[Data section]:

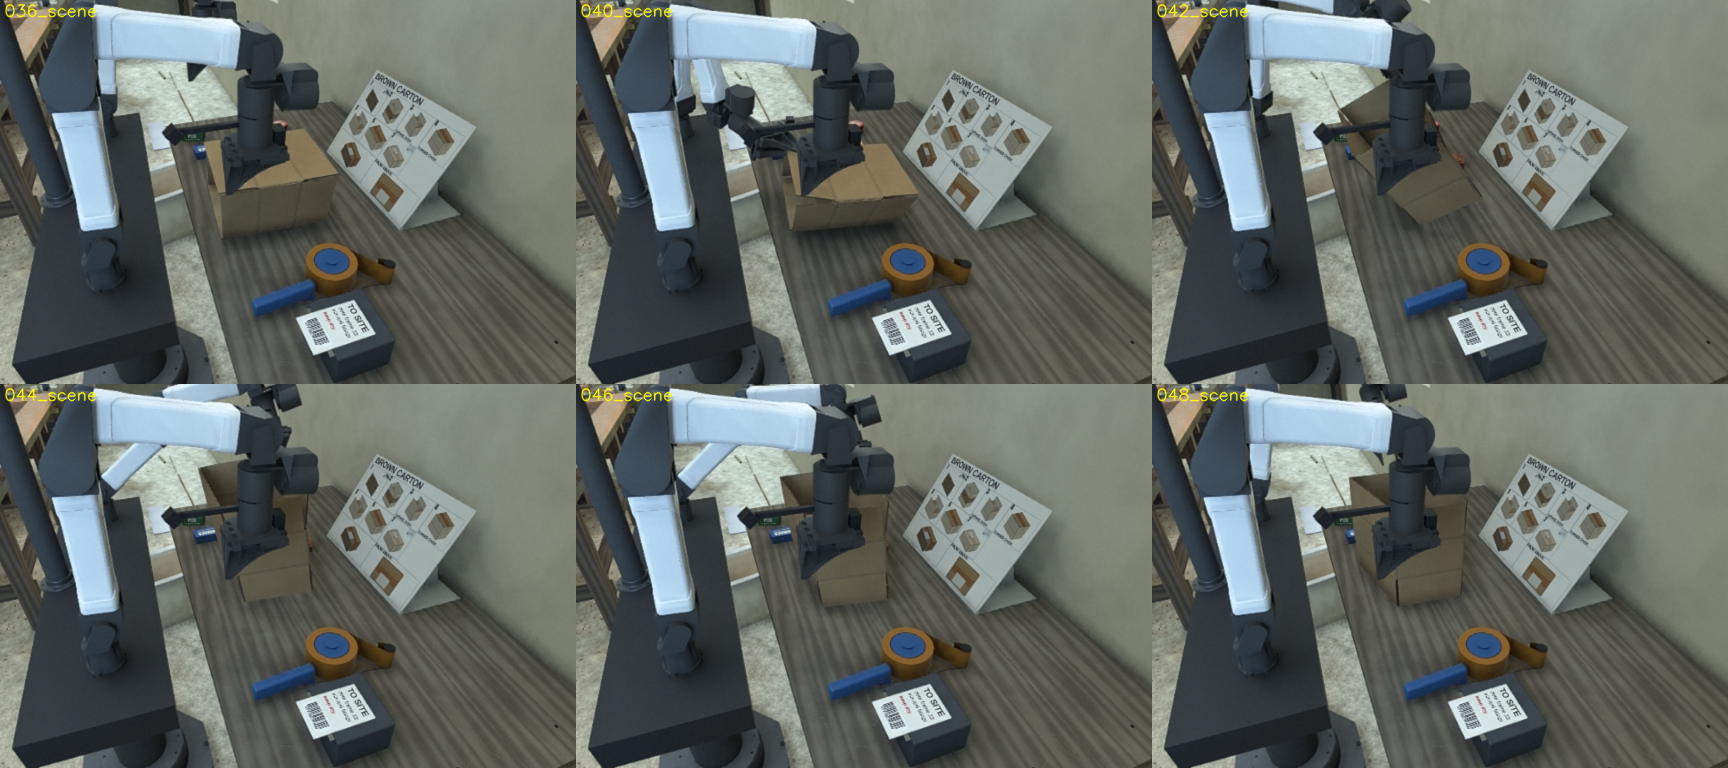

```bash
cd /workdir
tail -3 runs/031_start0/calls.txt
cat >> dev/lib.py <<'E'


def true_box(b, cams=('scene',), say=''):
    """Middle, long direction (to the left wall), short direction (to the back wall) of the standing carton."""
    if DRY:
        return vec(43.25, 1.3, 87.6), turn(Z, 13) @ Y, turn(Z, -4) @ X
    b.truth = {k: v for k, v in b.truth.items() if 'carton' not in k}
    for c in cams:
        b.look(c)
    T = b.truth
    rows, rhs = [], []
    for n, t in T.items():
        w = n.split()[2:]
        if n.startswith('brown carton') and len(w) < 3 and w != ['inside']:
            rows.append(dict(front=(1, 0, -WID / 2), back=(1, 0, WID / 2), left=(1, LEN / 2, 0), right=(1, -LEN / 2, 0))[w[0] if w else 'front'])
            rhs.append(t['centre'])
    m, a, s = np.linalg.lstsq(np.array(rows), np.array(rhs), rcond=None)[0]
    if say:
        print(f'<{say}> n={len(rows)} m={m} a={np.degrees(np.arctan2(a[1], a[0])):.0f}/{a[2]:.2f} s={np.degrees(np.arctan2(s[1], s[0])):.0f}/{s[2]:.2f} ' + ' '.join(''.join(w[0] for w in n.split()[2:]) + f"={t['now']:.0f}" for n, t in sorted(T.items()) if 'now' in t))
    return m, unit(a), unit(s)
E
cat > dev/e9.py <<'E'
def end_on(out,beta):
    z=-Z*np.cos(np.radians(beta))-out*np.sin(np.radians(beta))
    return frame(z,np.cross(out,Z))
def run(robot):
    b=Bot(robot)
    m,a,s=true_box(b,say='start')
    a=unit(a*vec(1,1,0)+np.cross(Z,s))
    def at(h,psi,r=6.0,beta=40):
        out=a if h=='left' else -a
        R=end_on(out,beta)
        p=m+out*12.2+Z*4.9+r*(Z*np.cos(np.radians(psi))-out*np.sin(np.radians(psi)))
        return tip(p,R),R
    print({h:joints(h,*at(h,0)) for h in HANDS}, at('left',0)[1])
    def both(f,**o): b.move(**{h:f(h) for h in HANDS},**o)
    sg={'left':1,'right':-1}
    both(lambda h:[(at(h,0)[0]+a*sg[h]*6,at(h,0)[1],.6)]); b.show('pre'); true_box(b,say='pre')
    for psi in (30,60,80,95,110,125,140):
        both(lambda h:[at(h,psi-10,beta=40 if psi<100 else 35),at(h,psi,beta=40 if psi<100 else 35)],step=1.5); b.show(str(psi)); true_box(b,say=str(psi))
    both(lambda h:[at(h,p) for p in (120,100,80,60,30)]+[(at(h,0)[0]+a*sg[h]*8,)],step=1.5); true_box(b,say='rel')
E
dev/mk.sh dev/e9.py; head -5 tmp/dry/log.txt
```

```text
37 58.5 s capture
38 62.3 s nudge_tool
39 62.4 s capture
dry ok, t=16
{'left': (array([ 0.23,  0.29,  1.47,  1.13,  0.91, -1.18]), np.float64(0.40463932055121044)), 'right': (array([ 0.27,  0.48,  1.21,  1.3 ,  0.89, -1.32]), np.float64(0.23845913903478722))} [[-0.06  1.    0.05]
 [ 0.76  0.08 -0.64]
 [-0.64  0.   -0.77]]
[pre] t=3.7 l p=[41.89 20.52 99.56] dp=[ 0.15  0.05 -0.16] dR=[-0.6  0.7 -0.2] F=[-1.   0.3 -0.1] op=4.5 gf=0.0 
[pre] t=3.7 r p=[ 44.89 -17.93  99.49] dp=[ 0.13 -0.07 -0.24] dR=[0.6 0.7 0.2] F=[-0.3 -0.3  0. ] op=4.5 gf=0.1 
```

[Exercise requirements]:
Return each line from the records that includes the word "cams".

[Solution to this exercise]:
def true_box(b, cams=('scene',), say=''):
    for c in cams:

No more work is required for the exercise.